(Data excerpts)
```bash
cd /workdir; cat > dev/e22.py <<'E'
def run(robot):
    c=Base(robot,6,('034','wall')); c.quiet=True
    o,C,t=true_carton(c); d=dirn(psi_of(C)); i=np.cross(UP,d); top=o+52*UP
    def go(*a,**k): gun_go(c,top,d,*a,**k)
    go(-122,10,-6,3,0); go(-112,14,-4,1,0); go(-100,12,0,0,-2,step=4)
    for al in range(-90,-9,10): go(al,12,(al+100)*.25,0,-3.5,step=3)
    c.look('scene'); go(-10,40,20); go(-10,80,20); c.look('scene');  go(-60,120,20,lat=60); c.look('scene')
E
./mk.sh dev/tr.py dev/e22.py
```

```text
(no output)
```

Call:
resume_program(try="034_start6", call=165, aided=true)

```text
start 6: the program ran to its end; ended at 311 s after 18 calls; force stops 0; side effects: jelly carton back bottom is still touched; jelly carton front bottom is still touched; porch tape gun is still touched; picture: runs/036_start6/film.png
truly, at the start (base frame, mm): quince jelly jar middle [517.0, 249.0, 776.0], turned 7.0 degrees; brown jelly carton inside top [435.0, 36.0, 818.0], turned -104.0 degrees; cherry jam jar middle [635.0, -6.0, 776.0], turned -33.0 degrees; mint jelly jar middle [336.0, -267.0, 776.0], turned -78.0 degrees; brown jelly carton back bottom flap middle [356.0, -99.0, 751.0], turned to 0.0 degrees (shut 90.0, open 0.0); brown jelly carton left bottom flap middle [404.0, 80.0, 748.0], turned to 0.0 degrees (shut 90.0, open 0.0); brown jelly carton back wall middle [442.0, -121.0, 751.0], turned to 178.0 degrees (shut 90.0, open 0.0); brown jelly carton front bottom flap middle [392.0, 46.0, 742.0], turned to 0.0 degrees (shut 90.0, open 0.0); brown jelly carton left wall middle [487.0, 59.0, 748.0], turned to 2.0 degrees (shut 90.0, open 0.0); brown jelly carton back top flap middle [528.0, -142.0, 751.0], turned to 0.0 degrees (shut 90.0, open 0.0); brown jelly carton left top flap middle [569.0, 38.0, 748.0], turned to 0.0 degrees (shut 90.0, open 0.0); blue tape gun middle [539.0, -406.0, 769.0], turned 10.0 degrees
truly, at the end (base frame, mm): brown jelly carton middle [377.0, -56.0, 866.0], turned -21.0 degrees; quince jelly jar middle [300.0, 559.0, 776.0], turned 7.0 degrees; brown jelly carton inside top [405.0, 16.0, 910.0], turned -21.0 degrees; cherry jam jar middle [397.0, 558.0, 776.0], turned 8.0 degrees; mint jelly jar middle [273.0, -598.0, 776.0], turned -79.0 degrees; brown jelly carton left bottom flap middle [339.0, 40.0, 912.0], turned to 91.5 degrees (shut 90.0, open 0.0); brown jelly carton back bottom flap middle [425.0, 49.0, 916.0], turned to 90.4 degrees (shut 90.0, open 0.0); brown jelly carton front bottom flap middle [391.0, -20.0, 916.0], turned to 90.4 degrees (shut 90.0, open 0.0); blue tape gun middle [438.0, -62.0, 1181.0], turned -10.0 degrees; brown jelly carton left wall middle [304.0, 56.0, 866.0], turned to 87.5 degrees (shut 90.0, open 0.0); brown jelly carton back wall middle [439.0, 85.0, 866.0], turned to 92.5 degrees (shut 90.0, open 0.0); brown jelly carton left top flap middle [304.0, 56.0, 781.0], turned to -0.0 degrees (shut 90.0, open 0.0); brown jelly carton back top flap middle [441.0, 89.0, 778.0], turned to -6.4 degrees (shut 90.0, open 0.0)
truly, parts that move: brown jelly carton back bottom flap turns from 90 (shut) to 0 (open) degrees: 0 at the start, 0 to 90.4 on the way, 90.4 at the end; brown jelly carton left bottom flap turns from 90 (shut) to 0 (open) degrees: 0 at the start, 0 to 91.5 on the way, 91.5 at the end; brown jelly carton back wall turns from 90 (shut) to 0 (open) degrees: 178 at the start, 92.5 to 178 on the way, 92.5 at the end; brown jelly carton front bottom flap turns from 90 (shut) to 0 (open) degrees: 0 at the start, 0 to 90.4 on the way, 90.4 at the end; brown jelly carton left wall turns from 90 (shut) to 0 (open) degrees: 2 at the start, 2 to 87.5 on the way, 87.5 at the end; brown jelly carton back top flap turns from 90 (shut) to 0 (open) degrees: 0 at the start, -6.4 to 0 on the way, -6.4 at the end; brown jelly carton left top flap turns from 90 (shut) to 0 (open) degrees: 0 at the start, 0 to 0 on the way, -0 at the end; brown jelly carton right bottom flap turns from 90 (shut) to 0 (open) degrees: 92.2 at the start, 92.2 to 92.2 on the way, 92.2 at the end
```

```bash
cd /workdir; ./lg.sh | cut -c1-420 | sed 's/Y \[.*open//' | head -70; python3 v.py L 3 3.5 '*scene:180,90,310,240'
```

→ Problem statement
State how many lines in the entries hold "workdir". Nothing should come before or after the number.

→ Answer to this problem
2